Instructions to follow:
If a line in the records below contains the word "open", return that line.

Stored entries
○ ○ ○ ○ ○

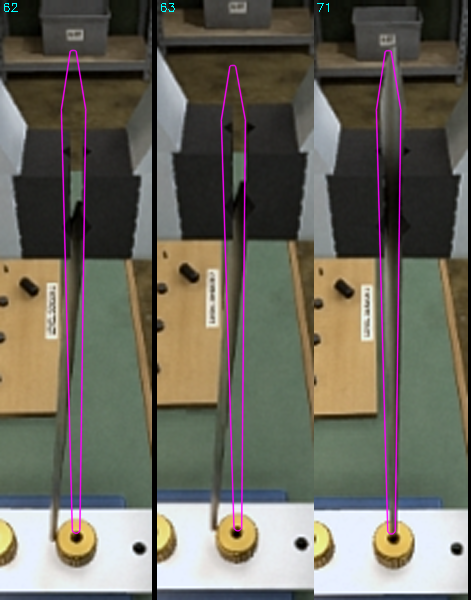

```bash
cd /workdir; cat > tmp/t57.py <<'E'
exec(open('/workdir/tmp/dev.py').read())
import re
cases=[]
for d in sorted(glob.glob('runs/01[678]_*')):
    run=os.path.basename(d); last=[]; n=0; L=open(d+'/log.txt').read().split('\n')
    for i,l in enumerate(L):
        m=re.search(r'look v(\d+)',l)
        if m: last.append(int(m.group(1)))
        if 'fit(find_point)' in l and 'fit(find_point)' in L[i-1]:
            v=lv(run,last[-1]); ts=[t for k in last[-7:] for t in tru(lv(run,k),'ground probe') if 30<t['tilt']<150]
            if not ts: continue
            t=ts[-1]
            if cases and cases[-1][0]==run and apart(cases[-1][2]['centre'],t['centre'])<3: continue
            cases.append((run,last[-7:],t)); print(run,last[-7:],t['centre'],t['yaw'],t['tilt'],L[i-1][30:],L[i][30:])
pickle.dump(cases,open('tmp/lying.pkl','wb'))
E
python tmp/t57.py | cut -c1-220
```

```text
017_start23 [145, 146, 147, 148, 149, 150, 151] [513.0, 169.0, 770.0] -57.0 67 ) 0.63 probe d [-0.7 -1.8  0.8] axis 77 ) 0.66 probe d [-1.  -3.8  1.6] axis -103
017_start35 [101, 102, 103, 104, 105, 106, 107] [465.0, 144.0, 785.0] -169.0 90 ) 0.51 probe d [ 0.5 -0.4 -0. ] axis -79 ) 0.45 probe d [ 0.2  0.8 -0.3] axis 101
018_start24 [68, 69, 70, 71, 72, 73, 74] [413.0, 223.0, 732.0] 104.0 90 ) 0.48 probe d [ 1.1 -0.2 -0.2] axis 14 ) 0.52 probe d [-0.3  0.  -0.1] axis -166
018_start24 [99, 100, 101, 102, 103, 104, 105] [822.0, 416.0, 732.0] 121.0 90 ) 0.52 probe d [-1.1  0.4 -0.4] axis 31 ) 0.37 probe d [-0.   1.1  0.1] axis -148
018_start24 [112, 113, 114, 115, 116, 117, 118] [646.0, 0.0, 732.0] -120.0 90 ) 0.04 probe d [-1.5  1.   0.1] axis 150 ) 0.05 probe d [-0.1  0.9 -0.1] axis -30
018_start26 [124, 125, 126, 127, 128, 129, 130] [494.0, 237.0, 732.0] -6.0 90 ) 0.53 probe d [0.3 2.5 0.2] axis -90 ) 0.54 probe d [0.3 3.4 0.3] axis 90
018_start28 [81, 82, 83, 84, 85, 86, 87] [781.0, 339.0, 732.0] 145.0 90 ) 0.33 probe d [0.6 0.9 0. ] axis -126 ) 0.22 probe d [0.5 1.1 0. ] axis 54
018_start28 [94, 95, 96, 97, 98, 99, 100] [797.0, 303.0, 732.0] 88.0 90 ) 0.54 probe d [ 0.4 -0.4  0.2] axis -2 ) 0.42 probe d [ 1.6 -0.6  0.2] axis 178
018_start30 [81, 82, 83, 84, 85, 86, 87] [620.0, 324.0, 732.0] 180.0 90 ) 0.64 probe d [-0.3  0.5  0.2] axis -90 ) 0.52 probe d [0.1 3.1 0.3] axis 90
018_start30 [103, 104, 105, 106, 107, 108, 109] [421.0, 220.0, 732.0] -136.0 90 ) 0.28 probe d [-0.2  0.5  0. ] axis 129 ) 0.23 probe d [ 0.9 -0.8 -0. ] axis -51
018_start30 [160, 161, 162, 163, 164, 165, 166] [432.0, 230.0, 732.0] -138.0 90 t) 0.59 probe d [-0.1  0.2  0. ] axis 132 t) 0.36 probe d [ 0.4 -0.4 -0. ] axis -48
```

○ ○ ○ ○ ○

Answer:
exec(open('/workdir/tmp/dev.py').read())
    run=os.path.basename(d); last=[]; n=0; L=open(d+'/log.txt').read().split('\n')
pickle.dump(cases,open('tmp/lying.pkl','wb'))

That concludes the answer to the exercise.